Joe Biden won the White House with one of the most progressive agendas of any major party presidential candidate in history.
But his ability to implement any of it will depend on whether he can govern a divided nation through what he called a “perfect storm” of four crises, starting with the coronavirus pandemic that has taken more than 230,000 American lives.
The three others: “The worst economic crisis since the Great Depression. The most compelling call for racial justice since the ’60s. And the undeniable realities and accelerating threats of climate change,” Biden said when he accepted the Democratic nomination in August.
The issues behind those crises were already part of his agenda to varying degrees. Biden promised to address them as “an American president. ... I will work as hard for those who didn’t support me as I will for those who did.”
One challenge that Biden didn’t anticipate: a Republican Senate. Many pre-election polls had Democrats taking control of the chamber, but those prospects dimmed when the GOP won several competitive races. The Democrats’ slim chance at a majority almost certainly will depend on runoffs for both seats in Georgia in January.
Unifying the nation — or even Democrats — will be a challenge.

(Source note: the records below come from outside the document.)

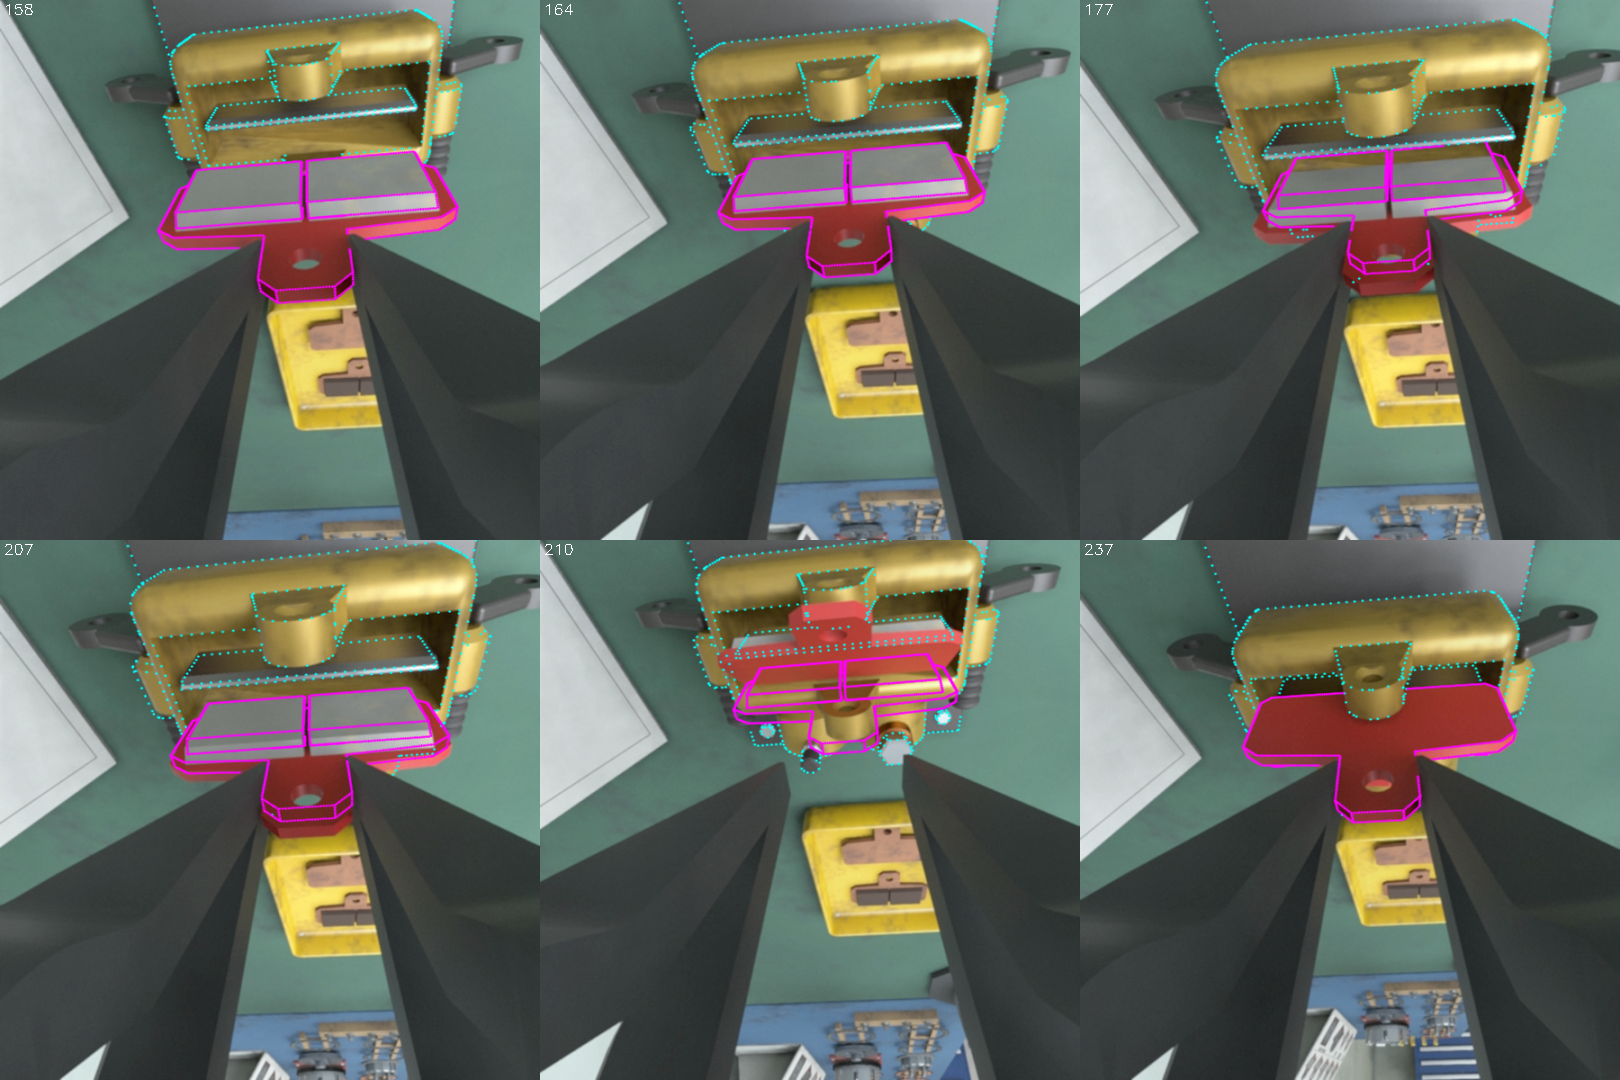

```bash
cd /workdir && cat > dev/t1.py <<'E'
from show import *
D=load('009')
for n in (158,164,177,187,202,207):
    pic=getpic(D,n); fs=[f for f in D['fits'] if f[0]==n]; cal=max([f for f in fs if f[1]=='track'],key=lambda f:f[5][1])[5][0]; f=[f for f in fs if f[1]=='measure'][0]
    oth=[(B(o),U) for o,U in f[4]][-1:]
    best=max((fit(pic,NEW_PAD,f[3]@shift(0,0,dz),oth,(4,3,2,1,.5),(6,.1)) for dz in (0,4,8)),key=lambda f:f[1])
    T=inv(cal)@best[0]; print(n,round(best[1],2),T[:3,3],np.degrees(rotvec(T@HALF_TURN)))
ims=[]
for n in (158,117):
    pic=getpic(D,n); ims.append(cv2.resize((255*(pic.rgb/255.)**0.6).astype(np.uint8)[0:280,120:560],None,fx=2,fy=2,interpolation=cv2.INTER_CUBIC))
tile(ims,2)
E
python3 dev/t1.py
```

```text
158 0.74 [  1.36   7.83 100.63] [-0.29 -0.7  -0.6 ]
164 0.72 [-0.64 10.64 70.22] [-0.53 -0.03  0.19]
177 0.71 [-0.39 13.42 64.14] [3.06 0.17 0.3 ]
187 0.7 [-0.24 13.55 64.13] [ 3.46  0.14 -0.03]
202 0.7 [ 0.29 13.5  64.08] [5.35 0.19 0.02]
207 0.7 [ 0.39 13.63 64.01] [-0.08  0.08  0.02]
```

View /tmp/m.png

Biden managed to weave through the campaign without alienating either those on his left or the Never Trumpers to his right. For at least as long as President Trump’s legal challenges to the election process continue, that detente will last. But assuming those challenges ultimately fail and Trump leaves the scene, it is likely to vanish.
Biden urged Americans to put the partisan rhetoric of the campaign behind them, in remarks Friday near his home in Delaware. The nation has “serious problems to deal with,” he said, “from COVID to our economy to racial justice to the climate.”

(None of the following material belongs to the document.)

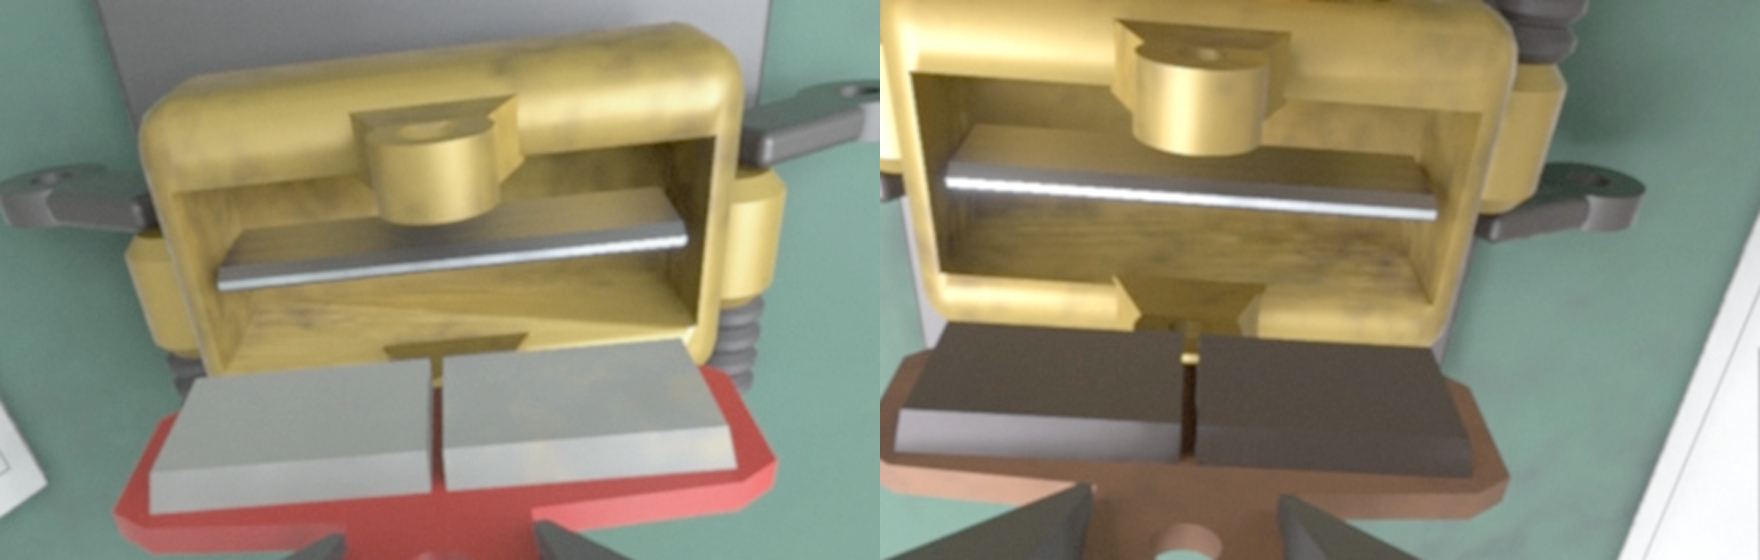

“We don’t have any more time to waste on partisan warfare,” Biden said. “But we have to remember: The purpose of our politics isn’t total, unrelenting, unending warfare. No. The purpose of our politics, the work of the nation, isn’t to fan the flames of conflict — but to solve problems.”
But whether in the majority or a substantial minority, Senate Republicans led by Kentucky Sen. Mitch McConnell will try to jam Biden’s agenda, much as they did to the last Democrat in the White House, Barack Obama.
Biden will have to work with progressive Democrats who supported him throughout the campaign, but have promised to pull him to the left on health care, taxes and the environment.
Here is what Biden hopes to focus on:
Ending the pandemic: Biden promised to “level with the American people” about what needs to be done and to “follow the science” to find answers, not just for public health but to get the economy in order.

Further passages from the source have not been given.